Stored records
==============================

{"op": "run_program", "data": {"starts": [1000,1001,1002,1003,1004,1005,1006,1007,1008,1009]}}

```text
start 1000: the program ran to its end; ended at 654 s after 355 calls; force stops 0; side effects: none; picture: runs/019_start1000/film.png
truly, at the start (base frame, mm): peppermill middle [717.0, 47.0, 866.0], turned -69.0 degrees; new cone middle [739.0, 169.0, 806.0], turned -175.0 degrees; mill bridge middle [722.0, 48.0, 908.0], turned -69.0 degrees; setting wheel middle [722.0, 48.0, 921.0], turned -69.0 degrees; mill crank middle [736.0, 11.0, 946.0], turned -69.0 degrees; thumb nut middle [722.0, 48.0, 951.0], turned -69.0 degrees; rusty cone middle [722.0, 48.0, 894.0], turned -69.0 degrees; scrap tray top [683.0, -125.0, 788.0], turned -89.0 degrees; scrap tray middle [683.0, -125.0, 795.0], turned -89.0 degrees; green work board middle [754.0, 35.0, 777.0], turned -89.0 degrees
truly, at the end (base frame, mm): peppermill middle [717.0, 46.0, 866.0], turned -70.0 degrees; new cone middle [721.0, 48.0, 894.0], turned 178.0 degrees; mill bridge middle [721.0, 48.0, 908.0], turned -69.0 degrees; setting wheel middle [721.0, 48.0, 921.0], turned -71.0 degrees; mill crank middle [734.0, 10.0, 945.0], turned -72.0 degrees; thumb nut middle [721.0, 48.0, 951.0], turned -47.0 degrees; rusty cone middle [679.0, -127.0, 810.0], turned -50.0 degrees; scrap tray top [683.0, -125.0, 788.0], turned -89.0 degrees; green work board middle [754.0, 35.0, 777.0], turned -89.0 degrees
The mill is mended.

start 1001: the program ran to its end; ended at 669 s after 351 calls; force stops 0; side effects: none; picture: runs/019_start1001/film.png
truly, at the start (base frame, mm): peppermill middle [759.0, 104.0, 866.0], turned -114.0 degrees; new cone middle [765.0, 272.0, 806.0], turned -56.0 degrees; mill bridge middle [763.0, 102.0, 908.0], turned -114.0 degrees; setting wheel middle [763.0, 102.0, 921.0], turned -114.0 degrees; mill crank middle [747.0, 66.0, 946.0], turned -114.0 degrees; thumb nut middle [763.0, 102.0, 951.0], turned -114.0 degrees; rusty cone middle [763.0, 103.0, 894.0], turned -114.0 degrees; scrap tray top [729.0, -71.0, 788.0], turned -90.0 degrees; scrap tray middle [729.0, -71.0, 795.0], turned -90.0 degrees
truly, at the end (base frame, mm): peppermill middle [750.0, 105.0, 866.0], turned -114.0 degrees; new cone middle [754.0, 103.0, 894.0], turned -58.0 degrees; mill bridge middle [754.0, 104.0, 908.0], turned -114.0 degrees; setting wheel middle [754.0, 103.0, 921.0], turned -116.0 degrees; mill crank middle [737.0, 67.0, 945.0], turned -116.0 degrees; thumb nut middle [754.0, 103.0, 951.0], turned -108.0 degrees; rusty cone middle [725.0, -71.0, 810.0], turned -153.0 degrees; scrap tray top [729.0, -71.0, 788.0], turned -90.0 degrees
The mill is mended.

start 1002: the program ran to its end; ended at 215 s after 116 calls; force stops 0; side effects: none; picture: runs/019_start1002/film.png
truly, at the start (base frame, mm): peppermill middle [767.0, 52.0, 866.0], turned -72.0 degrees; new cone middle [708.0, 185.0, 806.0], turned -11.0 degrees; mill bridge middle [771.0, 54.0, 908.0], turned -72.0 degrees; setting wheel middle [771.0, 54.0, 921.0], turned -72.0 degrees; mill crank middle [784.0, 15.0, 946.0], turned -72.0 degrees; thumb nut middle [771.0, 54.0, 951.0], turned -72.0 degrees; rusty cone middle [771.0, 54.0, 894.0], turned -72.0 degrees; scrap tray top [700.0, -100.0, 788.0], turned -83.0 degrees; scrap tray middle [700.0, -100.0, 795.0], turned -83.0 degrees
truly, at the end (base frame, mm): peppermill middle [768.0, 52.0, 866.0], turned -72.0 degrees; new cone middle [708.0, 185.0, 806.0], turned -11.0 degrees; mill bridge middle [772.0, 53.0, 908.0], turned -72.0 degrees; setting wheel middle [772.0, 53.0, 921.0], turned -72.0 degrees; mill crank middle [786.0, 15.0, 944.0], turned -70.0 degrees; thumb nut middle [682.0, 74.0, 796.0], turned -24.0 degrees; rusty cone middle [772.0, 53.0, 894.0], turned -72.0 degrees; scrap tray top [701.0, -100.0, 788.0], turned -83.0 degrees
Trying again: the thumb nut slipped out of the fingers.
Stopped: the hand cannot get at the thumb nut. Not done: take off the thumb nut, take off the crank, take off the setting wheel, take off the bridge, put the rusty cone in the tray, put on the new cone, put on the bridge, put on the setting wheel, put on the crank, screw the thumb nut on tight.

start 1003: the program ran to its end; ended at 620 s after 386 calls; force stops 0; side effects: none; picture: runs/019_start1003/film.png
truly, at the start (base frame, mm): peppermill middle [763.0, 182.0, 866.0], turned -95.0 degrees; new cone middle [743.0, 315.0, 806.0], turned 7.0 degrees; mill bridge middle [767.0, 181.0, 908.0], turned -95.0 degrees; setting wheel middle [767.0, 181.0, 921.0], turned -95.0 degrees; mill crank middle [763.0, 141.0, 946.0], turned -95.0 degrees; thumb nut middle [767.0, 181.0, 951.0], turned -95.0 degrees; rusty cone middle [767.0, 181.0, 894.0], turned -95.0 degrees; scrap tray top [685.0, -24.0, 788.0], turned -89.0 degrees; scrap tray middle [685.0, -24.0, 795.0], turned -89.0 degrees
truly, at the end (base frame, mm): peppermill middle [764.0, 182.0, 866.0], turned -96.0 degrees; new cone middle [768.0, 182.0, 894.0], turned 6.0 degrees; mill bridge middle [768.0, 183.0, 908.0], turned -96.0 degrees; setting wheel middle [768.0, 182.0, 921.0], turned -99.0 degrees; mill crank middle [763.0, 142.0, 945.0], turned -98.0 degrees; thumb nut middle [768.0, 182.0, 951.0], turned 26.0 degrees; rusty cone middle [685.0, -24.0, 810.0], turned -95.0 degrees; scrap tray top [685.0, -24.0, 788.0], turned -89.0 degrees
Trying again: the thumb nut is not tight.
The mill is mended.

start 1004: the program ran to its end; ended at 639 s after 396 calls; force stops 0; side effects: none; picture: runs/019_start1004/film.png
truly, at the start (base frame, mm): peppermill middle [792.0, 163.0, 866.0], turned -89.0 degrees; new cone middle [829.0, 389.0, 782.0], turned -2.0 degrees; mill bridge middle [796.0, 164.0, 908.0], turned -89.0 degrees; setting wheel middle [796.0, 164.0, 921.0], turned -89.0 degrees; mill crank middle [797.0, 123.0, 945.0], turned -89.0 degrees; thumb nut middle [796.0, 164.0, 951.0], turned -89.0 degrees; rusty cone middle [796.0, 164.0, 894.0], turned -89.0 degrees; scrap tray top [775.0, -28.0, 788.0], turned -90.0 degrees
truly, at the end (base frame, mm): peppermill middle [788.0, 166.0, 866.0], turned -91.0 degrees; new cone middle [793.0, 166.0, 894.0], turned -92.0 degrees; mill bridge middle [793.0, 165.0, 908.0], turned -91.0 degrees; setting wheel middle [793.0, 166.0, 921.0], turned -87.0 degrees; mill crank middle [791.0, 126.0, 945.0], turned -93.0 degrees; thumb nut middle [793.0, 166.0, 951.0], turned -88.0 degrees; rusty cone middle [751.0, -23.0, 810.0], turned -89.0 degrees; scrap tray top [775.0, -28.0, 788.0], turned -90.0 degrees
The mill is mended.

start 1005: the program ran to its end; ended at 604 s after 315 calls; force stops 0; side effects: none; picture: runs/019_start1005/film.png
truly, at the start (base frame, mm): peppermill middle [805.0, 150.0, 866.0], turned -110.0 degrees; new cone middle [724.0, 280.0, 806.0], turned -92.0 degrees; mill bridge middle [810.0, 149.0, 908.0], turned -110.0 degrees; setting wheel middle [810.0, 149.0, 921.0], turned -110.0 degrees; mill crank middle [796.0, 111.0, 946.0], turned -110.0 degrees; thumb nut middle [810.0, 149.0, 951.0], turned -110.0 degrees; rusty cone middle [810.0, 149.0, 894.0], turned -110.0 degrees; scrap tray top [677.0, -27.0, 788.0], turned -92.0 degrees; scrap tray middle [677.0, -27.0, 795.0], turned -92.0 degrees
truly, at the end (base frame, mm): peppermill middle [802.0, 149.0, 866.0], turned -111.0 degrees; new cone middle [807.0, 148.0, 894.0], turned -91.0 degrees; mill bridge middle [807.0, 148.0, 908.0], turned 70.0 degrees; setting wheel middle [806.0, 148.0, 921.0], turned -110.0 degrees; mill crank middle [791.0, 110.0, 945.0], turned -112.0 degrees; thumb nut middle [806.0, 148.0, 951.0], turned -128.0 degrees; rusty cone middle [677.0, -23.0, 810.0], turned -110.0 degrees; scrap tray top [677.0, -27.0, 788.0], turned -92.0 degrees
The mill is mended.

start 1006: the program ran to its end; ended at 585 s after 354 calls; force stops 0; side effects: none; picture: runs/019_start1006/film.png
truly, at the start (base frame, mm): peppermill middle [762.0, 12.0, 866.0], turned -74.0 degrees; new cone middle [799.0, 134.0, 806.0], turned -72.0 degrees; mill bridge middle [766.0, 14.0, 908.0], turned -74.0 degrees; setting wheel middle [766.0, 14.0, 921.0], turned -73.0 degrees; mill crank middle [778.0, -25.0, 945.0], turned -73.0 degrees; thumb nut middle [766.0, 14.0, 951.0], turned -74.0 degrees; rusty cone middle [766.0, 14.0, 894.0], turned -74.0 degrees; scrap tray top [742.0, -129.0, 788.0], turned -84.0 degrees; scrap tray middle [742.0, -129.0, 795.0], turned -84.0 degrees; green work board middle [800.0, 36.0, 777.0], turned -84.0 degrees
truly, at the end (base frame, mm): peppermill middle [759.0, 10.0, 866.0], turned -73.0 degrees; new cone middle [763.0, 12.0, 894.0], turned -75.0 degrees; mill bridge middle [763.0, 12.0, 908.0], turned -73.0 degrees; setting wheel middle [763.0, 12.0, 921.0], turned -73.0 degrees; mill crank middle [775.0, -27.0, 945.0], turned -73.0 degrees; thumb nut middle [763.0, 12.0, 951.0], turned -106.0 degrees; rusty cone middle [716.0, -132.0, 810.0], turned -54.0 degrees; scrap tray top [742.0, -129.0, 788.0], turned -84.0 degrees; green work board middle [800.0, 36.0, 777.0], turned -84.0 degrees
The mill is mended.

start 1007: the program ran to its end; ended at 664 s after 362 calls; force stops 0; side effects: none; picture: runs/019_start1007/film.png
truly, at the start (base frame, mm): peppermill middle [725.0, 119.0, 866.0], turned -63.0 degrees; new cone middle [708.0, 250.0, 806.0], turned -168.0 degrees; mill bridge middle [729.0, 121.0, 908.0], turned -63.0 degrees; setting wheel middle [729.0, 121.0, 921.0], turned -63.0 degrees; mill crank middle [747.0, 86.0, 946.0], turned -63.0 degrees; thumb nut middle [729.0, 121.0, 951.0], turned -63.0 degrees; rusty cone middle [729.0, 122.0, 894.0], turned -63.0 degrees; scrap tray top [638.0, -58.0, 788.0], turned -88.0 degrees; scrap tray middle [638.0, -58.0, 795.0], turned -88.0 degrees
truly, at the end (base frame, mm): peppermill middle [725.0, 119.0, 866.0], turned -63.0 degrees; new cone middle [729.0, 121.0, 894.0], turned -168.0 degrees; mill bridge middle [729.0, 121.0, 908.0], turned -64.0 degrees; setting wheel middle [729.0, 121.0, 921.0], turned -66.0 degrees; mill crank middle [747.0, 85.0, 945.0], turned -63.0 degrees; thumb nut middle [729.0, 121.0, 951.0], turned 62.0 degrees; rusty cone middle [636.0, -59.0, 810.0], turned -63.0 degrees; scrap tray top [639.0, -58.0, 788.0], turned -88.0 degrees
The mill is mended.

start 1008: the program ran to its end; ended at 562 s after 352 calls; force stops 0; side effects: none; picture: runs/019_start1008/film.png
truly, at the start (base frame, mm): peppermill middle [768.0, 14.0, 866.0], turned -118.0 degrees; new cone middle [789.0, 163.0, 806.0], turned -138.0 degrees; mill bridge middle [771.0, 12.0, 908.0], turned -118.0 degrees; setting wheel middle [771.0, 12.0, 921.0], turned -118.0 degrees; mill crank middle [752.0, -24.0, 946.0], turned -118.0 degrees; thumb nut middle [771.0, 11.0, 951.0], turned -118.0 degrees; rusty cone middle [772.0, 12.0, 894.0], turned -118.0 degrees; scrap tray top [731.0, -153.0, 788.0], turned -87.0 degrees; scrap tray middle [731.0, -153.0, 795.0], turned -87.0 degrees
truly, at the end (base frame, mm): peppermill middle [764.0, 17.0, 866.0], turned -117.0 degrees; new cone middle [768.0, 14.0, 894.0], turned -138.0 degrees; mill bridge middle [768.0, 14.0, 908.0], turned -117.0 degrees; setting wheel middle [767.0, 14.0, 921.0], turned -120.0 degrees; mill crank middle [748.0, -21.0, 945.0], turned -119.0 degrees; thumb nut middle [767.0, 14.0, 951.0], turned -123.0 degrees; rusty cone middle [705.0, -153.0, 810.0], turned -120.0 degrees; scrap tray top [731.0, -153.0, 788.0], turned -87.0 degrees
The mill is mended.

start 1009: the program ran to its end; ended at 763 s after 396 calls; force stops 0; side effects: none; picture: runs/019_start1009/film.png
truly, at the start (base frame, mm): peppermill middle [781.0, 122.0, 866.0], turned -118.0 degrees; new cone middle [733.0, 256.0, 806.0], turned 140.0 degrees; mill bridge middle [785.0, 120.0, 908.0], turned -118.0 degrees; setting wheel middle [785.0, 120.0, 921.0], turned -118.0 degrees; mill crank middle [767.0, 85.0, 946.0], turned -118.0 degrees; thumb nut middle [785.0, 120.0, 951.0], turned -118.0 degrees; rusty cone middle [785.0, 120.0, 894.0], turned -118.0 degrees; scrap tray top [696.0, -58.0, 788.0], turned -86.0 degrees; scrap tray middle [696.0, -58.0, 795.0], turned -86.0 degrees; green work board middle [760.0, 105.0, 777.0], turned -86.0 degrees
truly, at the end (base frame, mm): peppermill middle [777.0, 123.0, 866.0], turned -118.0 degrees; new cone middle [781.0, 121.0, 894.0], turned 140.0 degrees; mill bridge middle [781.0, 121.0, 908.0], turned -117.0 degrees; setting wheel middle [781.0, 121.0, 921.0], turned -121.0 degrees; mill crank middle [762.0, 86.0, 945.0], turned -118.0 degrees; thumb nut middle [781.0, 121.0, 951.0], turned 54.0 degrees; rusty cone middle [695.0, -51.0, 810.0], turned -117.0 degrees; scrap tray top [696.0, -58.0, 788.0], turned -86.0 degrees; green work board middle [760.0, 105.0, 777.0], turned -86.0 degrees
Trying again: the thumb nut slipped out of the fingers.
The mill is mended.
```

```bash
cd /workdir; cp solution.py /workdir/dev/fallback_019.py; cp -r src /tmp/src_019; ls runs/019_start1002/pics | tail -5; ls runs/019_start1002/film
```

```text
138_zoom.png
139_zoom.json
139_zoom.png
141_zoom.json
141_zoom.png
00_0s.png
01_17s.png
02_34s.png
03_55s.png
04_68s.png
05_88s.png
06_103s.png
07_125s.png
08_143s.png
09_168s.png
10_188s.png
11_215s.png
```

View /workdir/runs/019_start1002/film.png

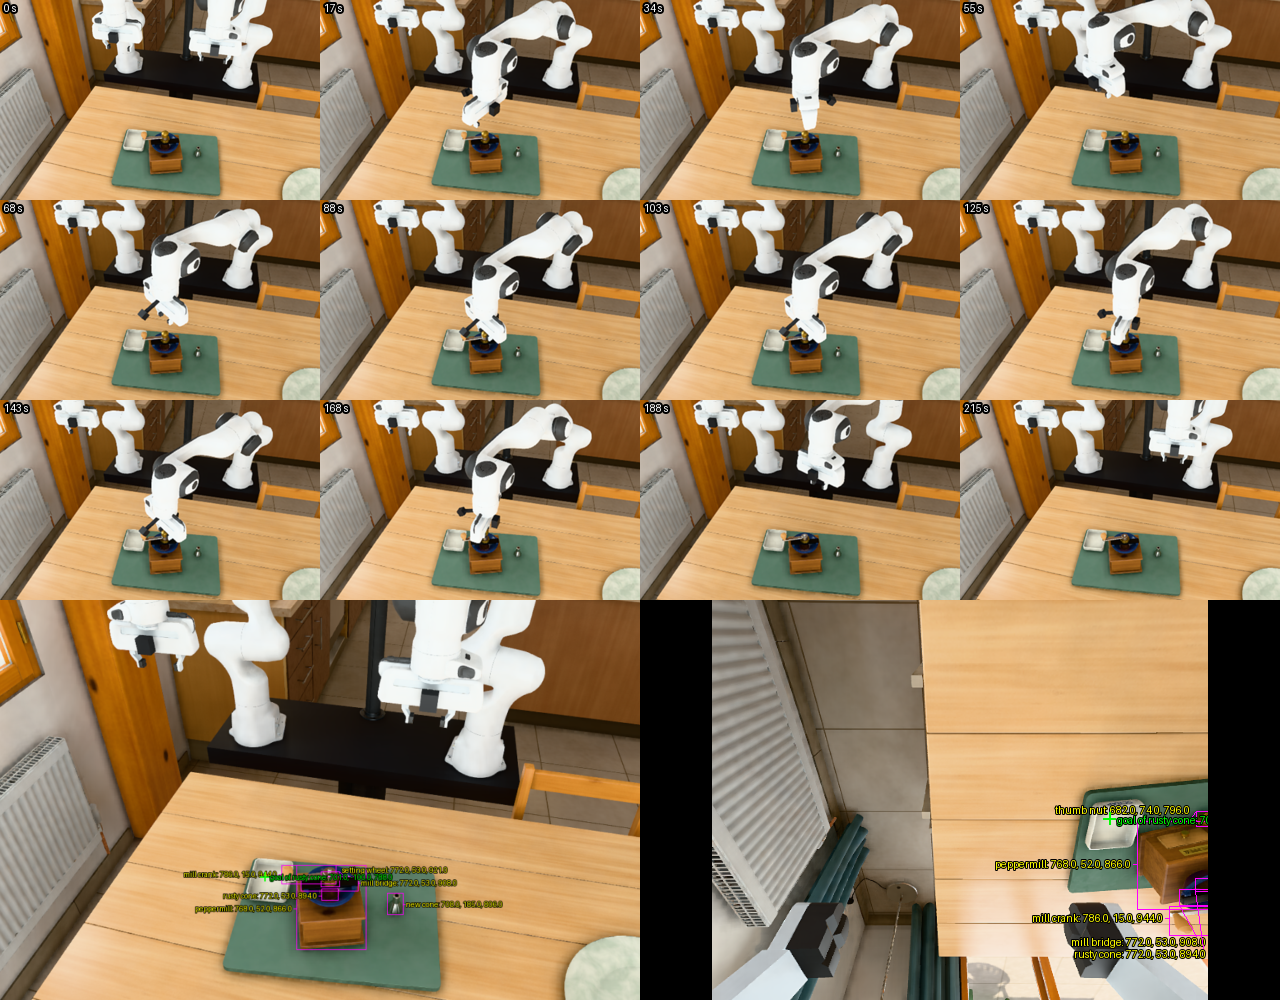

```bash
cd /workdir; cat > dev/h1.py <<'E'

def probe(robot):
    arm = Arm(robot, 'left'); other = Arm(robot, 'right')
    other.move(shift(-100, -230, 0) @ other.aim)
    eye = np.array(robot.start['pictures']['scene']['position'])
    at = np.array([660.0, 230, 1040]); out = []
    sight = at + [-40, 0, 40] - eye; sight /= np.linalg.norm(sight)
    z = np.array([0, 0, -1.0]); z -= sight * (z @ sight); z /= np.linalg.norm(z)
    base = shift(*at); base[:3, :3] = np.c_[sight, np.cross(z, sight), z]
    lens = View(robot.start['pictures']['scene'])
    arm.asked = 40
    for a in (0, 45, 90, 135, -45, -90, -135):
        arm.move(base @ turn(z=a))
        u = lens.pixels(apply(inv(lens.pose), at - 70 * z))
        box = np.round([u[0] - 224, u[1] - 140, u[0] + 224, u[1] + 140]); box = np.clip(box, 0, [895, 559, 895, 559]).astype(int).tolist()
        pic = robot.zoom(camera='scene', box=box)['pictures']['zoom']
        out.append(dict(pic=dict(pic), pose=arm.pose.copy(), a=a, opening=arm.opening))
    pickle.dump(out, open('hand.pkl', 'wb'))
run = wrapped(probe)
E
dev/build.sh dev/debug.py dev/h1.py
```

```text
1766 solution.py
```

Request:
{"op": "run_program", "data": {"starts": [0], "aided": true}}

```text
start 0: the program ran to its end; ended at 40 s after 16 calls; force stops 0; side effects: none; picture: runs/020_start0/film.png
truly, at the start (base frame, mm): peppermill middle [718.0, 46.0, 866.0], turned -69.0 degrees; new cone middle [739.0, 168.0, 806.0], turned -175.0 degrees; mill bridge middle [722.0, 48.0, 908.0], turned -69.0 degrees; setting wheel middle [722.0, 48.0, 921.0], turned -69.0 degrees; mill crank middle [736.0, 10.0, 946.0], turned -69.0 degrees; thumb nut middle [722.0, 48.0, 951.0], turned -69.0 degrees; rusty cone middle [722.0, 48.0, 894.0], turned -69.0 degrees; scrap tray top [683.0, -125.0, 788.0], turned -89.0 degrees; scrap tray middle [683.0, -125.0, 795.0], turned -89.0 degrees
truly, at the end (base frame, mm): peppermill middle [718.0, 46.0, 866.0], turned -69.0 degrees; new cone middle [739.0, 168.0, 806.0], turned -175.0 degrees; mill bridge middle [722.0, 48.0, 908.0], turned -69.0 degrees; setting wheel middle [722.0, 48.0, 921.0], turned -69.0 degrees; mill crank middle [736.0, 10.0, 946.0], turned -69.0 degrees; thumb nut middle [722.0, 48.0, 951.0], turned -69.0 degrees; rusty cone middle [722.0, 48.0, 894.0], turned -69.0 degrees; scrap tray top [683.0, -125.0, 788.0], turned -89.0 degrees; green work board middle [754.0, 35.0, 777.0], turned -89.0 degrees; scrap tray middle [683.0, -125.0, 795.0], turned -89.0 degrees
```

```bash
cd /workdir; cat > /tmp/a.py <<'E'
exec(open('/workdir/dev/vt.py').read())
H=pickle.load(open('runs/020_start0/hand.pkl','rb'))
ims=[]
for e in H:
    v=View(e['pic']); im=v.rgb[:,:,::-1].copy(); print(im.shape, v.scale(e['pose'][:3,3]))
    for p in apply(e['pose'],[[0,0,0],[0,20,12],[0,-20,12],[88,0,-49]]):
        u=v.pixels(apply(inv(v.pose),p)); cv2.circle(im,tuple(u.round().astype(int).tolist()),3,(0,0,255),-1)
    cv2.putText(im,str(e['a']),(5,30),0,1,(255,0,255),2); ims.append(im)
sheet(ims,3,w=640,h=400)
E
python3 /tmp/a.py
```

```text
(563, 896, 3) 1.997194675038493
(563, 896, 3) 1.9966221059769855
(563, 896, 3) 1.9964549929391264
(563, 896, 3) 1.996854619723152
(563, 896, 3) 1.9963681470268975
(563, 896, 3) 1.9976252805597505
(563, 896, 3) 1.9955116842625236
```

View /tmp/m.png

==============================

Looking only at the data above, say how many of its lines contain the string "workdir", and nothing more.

5